They applied to any number of subjects, but certainly not to the visitors, who were swamped in the first half, began to find their way after intermission, then surrendered two goals in rapid succession in the late stages in falling to 0-1-1 at the start of an imposing schedule.
Announced attendance was 72,035, smashing the MLS record set here last fall after the team spent most of its inaugural season at Georgia Tech. Capacity is typically 42,500 for league matches, but for the home opener and a few others, the Falcons-owned organization will open the upper deck.
The home side did not disappoint.
Josef Martinez scored midway through the first half and Miguel Almiron and Hector Villalba struck later as Atlanta rebounded from a 4-0 defeat at Houston last weekend and began to avenge three defeats in three meetings with D.C. in 2017.
Darren Mattocks answered in the 86th minute, but D.C.’s outlook had faded during a one-sided first half and an improved but unfulfilled start to the second half.
“We’re a good team. I really like the makeup of our team,” Olsen said. “I think we’ll respond. We understand this is a long first half of the year [with 12 of 14 on the road]. We’re not going to get a result in every road venue. This is a tough one.”
It’s tough because of Atlanta’s large, deafening crowd and the artificial turf but mostly because of a menacing attack that finished second in the league in scoring last year and rebooted over the winter.
D.C. was chasing the game from the start. An Atlanta goal seemed certain on three occasions, but David Ousted made a pair of quality saves and Julian Gressel squandered a good look.
Atlanta worked the angles and channels to create opportunity, raising the volume of the roofed arena. The breakthrough came in the 24th minute on a swift foray.
Villalba and Darlington Nagbe played a combination on the right side. Villalba left Ulises Segura and Junior Moreno in his wake.
With Oniel Fisher caught up field, center back Steve Birnbaum had to contest the fast-charging attacker. Villalba drove a cross between his legs and behind Frederic Brillant. Jetting between Brillant and Nick DeLeon, Martinez met the pinpoint pass in stride and scored with a sliding finish from five yards.
D.C. was much more stable after halftime, keeping it simple in stringing together passes. There was not any menace in the final third of the field, however.
“Not good,” Mattocks said in assessing the performance. “We’ve got to do a better job trying to play. We’ve got to figure something out because, for the last two games, we’ve pretty much sat back.”
Added Brillant: “We have to find a good solution. We have the ball but we don’t go forward.”
Mattocks had a chance to tie it, but after forcing a giveaway and toying with defender Leandro Gonzalez Pirez, he fired off-target.
Luciano Acosta, who had missed the opener on a red-card suspension from the 2017 finale, brought energy, technique and possession but no serious threats.
And before long, Atlanta put the outcome to rest.
In the 73rd minute, Moreno settled in too deep, allowing space for Almiron to fire an 18-yarder into the top left corner.
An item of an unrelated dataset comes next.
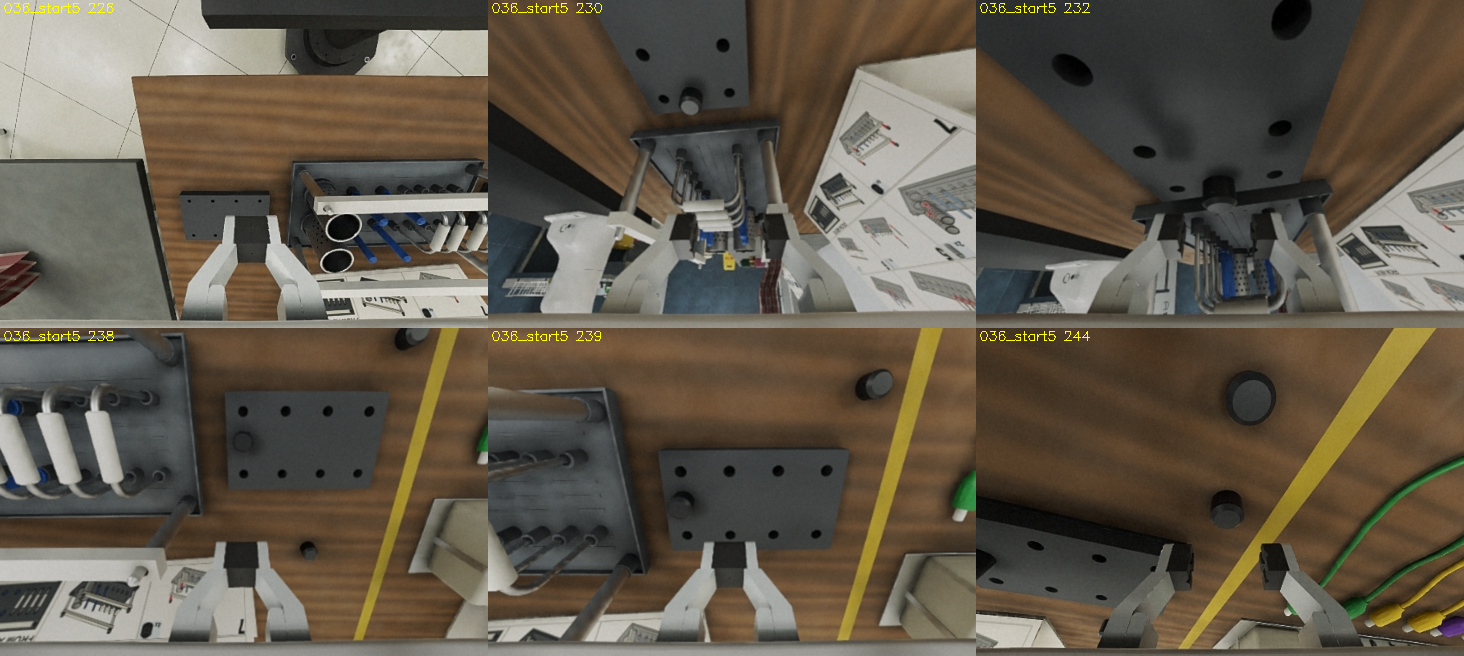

Two minutes later, Villalba’s eight-yard glancing header off Almiron’s cross beat Ousted to the back side.
“Almiron is one of the best I’ve ever seen in this league,” Olsen said. “They’re a good team, but he’s special. And he is nasty and makes them tick.”
D.C. got one back when a pass by Yamil Asad, who starred for Atlanta last year, deflected into Mattocks’s path for a one-timer past Brad Guzan.
The goal quieted the crowd for a moment, and after some minor scares, the party was on.
“I’ve been doing this for 20 years, starting back with Columbus,” Olsen said of visiting new MLS venues as a player and coach. “I was in awe then. And now to see from there to this city [stadium] that they’ve built, the amount of people they packed in here, the noise, it’s exciting to be a part of.”